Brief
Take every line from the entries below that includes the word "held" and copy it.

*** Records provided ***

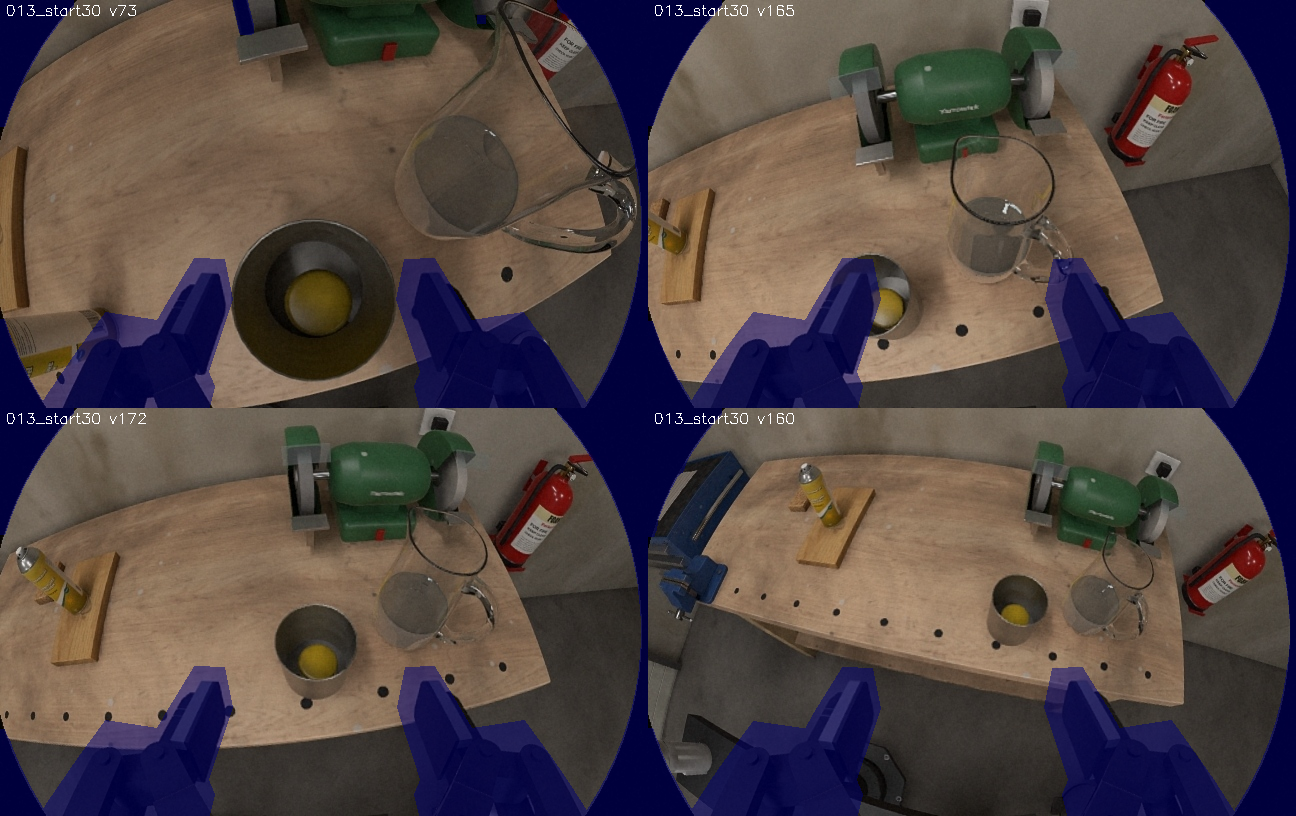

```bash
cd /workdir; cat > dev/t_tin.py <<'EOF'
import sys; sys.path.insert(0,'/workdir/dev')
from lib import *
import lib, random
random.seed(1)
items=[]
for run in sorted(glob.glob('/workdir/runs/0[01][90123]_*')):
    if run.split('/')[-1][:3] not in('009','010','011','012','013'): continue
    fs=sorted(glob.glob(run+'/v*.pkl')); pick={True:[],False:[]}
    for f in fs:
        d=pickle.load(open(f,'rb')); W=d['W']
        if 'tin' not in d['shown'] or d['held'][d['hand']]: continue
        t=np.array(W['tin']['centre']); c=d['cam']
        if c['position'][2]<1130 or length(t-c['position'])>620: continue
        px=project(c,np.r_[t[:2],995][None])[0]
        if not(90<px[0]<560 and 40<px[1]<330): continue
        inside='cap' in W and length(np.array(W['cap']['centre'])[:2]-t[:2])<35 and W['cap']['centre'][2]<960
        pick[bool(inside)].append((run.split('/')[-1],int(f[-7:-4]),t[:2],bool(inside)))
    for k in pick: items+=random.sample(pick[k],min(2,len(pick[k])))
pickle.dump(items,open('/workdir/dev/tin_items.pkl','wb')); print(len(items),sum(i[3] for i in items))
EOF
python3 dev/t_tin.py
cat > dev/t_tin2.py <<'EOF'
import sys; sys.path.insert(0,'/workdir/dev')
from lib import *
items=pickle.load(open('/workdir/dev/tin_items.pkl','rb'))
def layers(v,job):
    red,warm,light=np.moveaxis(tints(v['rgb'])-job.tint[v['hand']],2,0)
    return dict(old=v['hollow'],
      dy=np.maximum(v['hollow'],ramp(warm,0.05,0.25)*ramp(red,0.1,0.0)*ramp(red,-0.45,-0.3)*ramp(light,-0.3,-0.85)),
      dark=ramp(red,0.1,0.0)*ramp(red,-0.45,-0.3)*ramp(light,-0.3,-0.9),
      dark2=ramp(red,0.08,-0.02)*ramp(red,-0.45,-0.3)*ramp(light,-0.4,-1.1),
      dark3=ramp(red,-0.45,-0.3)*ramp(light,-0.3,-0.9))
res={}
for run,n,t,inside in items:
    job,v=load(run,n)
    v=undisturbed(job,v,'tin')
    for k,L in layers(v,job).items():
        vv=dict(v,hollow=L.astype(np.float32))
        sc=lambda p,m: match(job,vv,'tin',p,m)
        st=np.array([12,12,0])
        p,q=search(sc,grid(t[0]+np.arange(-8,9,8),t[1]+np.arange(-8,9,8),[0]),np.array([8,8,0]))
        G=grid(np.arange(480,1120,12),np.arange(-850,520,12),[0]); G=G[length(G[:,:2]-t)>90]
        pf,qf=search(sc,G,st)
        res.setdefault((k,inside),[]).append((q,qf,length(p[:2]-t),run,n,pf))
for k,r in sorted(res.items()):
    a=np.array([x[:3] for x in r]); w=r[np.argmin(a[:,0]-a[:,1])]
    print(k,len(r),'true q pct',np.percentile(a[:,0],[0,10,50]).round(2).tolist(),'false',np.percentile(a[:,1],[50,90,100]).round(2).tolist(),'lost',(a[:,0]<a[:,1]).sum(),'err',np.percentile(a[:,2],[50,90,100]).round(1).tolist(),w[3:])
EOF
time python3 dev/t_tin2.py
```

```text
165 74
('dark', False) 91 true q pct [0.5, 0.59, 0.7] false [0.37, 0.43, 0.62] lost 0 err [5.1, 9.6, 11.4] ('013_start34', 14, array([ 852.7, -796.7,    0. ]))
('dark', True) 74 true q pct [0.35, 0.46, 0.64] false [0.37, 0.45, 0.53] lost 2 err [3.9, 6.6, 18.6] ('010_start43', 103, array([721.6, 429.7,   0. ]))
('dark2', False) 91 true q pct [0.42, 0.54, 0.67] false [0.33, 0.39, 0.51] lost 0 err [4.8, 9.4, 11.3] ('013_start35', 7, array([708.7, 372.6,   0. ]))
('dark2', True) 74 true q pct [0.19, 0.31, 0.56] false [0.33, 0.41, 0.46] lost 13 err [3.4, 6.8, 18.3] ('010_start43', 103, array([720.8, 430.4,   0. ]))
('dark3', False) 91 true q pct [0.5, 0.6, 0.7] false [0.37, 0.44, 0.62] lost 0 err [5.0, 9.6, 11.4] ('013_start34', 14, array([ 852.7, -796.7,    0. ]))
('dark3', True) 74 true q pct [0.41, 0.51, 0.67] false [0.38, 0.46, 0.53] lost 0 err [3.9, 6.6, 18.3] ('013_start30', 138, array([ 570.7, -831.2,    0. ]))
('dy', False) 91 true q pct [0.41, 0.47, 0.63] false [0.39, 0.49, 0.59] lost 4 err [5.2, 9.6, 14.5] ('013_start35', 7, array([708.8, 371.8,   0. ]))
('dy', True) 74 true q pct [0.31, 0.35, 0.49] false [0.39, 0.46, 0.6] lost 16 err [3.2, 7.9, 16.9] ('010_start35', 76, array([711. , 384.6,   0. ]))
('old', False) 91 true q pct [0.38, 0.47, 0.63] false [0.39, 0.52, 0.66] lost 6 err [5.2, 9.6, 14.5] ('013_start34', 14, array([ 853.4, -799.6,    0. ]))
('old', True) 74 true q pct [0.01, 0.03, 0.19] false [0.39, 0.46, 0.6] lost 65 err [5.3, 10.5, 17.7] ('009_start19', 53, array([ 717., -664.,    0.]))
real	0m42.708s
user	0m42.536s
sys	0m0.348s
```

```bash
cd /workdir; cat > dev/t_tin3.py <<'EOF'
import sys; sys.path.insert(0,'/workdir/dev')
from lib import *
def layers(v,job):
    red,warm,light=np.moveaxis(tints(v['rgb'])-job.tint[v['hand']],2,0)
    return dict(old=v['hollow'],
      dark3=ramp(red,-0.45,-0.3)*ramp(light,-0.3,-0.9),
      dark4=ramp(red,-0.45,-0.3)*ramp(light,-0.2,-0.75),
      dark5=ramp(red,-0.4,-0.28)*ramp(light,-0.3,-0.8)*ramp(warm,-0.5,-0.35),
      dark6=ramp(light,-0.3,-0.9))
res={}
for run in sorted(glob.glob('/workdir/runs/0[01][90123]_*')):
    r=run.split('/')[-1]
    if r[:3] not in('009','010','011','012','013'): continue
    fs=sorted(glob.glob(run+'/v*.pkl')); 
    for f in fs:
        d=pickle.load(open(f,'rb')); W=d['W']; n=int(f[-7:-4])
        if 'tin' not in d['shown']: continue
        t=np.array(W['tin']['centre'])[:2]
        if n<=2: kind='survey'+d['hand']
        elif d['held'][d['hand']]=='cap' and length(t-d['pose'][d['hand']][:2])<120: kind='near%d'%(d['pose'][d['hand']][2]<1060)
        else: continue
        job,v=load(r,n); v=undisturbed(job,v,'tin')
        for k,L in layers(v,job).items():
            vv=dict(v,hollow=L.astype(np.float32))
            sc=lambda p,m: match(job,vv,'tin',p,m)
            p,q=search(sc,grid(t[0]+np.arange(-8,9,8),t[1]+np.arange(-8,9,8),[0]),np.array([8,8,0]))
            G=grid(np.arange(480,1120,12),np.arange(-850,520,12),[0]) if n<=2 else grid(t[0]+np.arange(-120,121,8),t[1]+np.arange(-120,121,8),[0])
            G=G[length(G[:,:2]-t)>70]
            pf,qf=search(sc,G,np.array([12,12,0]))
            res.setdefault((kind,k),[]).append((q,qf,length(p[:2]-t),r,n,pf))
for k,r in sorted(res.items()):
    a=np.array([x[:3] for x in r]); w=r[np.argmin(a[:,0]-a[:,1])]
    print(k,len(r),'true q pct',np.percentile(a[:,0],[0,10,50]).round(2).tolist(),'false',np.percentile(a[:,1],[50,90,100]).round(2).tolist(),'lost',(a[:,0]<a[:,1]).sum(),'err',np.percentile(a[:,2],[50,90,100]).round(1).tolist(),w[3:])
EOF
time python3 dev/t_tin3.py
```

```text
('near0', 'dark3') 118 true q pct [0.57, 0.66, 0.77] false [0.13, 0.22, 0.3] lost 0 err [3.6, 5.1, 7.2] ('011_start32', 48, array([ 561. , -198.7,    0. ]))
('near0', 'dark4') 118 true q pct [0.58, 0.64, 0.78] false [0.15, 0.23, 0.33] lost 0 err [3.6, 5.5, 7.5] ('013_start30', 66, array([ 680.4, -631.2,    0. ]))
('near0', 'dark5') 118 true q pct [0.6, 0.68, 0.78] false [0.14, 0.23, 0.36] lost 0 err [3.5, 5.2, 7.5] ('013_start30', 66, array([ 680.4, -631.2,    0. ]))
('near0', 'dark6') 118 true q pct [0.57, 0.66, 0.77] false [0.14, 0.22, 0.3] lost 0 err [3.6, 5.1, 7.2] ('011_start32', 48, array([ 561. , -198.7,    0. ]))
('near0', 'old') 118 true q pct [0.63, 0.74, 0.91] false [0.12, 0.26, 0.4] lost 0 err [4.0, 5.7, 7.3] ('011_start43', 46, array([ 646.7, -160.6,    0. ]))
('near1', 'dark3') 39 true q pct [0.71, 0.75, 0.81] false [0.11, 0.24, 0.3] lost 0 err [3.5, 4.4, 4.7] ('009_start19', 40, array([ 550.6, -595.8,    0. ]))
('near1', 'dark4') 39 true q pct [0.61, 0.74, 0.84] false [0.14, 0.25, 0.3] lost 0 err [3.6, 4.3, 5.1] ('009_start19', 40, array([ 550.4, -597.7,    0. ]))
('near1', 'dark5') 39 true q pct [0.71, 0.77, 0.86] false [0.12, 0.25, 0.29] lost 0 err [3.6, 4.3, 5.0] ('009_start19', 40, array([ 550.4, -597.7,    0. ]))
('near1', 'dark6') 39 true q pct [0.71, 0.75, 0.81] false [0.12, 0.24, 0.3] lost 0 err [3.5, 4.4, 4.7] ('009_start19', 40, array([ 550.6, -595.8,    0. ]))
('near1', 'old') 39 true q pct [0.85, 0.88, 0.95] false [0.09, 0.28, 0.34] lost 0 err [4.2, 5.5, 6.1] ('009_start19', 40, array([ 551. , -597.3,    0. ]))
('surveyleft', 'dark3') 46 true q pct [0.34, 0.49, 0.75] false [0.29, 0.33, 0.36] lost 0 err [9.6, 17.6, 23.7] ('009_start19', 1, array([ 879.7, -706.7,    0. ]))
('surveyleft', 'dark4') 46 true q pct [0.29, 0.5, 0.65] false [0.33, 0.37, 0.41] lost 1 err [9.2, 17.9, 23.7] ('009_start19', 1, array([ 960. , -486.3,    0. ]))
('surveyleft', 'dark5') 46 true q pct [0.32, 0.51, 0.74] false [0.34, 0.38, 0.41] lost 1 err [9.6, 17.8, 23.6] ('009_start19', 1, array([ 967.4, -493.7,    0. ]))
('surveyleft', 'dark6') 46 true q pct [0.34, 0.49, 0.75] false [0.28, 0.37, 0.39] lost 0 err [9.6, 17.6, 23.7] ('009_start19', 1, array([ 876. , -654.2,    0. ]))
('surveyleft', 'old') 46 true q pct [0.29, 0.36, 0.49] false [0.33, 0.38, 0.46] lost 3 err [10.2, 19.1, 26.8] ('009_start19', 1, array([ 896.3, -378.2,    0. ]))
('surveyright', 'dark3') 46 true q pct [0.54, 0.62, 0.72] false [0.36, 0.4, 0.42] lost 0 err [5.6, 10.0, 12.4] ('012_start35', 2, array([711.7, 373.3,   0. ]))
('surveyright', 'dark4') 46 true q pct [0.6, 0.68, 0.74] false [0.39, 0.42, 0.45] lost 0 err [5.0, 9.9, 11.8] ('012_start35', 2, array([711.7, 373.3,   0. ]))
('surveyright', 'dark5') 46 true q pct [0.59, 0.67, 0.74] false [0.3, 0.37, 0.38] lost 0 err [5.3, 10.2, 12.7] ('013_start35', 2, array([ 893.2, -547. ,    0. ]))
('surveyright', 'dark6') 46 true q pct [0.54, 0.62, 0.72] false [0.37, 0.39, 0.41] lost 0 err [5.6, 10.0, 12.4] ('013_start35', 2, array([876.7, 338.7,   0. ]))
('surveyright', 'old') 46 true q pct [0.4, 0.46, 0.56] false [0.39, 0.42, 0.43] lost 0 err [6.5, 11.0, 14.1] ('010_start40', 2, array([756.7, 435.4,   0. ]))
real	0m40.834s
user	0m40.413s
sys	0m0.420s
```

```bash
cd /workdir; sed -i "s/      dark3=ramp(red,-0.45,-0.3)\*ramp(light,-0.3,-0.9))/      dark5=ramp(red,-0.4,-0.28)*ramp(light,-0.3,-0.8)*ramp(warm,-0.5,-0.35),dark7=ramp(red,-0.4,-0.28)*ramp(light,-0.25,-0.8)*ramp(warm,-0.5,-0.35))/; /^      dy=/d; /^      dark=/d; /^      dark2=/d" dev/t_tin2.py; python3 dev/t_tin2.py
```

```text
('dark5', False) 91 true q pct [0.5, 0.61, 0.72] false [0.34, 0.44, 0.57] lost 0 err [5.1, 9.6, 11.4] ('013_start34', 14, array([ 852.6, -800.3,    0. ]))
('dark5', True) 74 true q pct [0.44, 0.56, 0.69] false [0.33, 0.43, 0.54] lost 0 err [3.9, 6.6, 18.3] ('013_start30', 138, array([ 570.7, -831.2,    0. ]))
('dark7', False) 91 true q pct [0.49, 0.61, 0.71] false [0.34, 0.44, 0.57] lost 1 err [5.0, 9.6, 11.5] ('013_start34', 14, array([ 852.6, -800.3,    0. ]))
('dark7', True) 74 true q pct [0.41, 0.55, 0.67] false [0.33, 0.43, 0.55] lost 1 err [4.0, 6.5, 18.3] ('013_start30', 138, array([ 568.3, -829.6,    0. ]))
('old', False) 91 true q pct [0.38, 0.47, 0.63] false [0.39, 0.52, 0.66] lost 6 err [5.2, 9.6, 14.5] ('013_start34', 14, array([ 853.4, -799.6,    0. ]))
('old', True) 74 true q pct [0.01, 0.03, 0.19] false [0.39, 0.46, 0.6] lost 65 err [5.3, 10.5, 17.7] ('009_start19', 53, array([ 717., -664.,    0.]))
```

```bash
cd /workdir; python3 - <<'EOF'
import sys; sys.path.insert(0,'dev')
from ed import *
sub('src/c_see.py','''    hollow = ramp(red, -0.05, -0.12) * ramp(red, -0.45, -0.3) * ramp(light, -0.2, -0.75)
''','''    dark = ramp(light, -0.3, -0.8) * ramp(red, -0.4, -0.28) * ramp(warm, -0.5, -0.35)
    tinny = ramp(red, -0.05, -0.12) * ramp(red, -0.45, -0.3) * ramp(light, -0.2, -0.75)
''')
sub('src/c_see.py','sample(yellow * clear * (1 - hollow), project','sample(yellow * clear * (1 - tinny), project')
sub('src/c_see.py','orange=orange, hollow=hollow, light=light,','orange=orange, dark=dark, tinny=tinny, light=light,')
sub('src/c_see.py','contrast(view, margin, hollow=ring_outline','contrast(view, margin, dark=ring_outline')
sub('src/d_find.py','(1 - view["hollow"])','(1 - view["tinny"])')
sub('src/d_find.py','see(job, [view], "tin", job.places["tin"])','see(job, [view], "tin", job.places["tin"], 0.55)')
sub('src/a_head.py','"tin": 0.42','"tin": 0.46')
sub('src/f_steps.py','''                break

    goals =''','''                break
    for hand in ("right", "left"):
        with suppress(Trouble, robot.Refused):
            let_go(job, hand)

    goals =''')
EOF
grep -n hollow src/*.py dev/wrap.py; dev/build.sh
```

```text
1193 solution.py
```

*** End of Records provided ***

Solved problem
        if 'tin' not in d['shown'] or d['held'][d['hand']]: continue
        elif d['held'][d['hand']]=='cap' and length(t-d['pose'][d['hand']][:2])<120: kind='near%d'%(d['pose'][d['hand']][2]<1060)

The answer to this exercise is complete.